Царевич открыл письмо от Марианны.
«Любимый мой! Спешу сообщить, что злодей Борис мертв! Смерть застала его прямо на сторожевой вышке, откуда он любил смотреть на Москву. Лекарь обнаружил сердечный приступ. Но мне кажется, что Годунов был отравлен одним из своих многочисленных врагов. Дошли слухи, что яд, который убил московского правителя, не простой, а тот самый, которым казнили греческого философа Сократиса.
Люблю тебя!
Твоя навеки Марианна.
P.S. Учитывая вновь открывшиеся обстоятельства, шлю тебе формулу присяги, которой должны придерживаться все верные тебе люди».
Лжедмитрий развернул второй лист письма, пробежал его глазами по присяге и замер. В этот момент он осознал, что полностью подчинен своей невесте.
– Государь! Вестовой! – крикнул стражник на улице.
– Зови его! – ответил Лжедмитрий.
В шатер зашел запыхавшийся гонец.
– Царь наш! Государь! С радостью доношу, что после того, как весть о жестокостях царских отрядов в непокорных волостях дошла до Москвы, на твою сторону встали несколько князей вместе со своими дружинами, а во главе их стоит князь Василий Голицын. Москва сдалась без боя!
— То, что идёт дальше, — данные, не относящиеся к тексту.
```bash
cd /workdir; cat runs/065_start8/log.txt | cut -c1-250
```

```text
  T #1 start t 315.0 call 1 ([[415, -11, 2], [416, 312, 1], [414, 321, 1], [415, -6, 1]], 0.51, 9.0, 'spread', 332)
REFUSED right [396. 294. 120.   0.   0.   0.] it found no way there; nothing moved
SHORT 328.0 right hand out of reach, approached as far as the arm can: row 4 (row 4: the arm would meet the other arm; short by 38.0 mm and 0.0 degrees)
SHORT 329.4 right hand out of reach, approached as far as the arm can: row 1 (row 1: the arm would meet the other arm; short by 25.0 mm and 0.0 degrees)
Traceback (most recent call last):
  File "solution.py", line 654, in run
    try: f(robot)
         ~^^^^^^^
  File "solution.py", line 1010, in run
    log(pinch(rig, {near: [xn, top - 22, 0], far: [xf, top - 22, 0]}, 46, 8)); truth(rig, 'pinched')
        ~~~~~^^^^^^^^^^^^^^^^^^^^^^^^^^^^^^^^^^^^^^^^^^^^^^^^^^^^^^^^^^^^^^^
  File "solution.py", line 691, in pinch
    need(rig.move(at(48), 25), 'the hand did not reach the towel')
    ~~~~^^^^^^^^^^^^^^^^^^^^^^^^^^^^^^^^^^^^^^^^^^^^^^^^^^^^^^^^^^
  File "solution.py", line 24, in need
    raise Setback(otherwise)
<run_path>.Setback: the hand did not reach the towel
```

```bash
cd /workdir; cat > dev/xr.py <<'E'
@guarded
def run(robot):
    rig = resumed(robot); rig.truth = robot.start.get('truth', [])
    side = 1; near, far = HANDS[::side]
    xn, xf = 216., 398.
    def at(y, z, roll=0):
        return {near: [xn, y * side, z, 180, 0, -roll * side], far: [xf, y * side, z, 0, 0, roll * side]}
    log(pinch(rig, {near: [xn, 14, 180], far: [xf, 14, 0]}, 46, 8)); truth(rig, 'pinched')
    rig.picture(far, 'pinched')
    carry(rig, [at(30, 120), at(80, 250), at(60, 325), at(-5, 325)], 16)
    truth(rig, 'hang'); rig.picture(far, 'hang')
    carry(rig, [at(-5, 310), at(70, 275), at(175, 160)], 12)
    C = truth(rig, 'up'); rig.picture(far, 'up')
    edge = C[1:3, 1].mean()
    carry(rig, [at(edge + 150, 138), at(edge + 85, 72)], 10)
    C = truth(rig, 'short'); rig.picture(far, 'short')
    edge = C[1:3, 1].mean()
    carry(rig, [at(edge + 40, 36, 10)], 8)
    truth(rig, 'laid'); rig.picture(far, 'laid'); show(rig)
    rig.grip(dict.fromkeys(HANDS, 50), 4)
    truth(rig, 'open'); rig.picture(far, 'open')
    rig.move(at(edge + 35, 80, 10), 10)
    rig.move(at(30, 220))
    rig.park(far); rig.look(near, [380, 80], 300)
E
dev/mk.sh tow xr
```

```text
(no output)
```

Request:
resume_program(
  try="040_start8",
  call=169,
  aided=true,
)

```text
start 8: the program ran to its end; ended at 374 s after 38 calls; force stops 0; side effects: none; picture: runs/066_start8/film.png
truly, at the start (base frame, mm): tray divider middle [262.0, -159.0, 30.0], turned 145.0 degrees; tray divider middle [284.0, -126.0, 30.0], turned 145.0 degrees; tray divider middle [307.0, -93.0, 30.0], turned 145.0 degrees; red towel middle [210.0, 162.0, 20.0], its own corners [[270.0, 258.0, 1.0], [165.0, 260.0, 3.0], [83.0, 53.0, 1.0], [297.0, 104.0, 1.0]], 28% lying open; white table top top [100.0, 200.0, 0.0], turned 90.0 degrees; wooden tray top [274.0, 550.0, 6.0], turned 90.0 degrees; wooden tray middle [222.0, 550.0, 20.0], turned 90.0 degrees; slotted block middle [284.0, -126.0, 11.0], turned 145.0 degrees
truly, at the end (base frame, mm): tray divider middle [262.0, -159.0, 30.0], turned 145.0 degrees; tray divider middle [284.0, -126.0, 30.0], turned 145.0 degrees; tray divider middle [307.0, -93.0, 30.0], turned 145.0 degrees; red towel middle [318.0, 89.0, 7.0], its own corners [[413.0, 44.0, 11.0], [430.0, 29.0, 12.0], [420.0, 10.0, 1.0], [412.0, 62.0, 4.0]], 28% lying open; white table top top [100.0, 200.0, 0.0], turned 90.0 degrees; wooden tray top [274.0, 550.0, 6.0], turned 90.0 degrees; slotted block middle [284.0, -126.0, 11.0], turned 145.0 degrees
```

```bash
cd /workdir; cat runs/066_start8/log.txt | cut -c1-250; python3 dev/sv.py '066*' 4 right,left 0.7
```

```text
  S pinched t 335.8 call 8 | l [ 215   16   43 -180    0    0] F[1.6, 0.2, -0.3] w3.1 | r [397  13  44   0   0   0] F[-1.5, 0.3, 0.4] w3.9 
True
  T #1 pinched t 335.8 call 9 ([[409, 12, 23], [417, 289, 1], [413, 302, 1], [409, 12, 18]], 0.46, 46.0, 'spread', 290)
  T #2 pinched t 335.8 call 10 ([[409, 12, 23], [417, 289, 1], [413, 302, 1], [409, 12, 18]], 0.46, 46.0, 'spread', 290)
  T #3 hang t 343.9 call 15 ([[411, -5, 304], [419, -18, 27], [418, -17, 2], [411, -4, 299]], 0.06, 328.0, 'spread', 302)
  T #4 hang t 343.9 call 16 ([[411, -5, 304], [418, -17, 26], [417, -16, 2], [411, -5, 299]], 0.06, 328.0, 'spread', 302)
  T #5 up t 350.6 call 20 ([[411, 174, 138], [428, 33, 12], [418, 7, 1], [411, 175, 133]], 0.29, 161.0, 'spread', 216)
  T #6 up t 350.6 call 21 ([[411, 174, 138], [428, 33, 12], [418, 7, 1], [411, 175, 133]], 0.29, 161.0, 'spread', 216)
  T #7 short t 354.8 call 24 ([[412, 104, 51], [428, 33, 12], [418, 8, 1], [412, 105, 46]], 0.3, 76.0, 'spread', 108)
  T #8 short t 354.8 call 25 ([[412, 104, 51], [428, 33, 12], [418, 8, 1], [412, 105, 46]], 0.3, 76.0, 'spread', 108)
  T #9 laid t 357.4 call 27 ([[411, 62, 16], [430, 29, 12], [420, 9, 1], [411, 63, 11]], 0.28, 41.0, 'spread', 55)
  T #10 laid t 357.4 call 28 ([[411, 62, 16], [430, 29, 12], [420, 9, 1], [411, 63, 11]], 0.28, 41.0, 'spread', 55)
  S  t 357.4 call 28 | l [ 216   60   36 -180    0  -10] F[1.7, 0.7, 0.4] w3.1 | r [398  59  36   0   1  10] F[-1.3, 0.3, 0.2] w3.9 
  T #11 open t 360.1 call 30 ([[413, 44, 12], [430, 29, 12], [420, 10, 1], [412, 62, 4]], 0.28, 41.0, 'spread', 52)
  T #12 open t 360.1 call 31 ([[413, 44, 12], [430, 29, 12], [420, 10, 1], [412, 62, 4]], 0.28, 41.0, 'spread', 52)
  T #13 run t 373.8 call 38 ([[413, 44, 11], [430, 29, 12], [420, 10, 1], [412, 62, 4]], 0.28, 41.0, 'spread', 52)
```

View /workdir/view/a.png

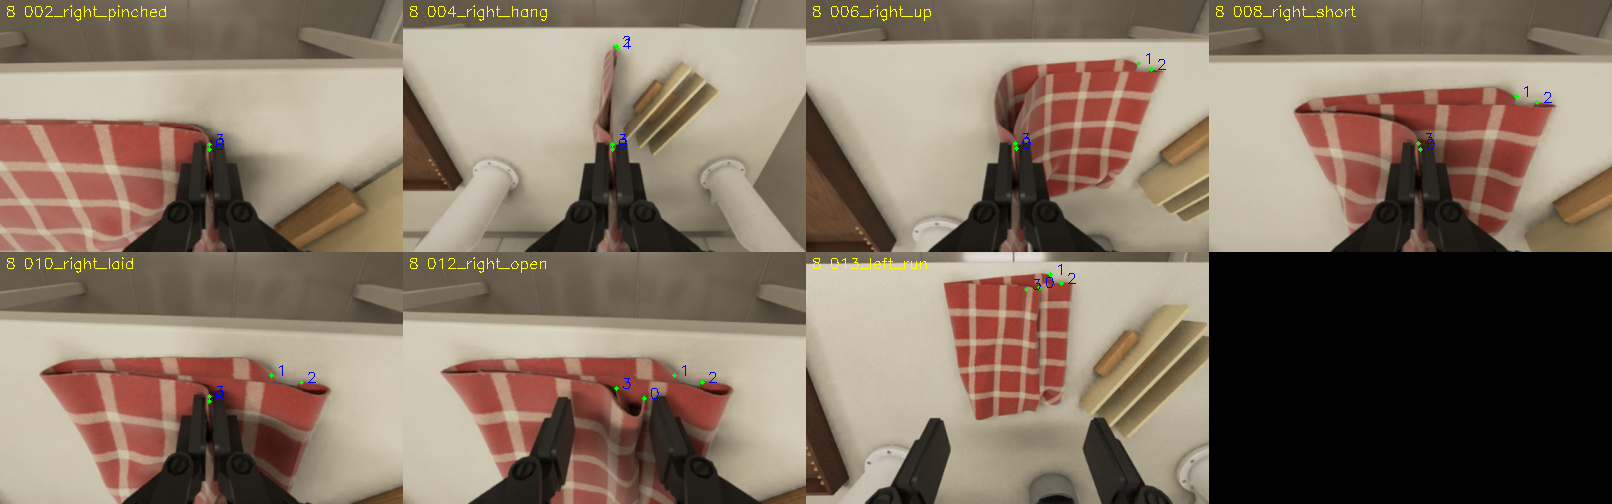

Лжедмитрий отпустил гонца и, еще не до конца понимая, что стал властителем Московии, несколько минут стоял посреди своего шатра с бессмысленной улыбкой на губах.
– Москва – моя, – только произнес он через несколько минут и облокотился на край, стоявшего рядом стола. – Моя.
Он достал из потайного кармана медальон, и раскрыл его. Слегка опустив веки, не моргая, царевич долго и молча смотрел на портрет царя Ивана Четвертого. Наконец он отвел свой взгляд и закрыл глаза. По его щекам потекли слезы. Крепко сжав губы, чтобы не разрыдаться во весь голос, Дмитрий стоял еле сдерживая себя. Затем, немного успокоившись, он снова посмотрел на медальон.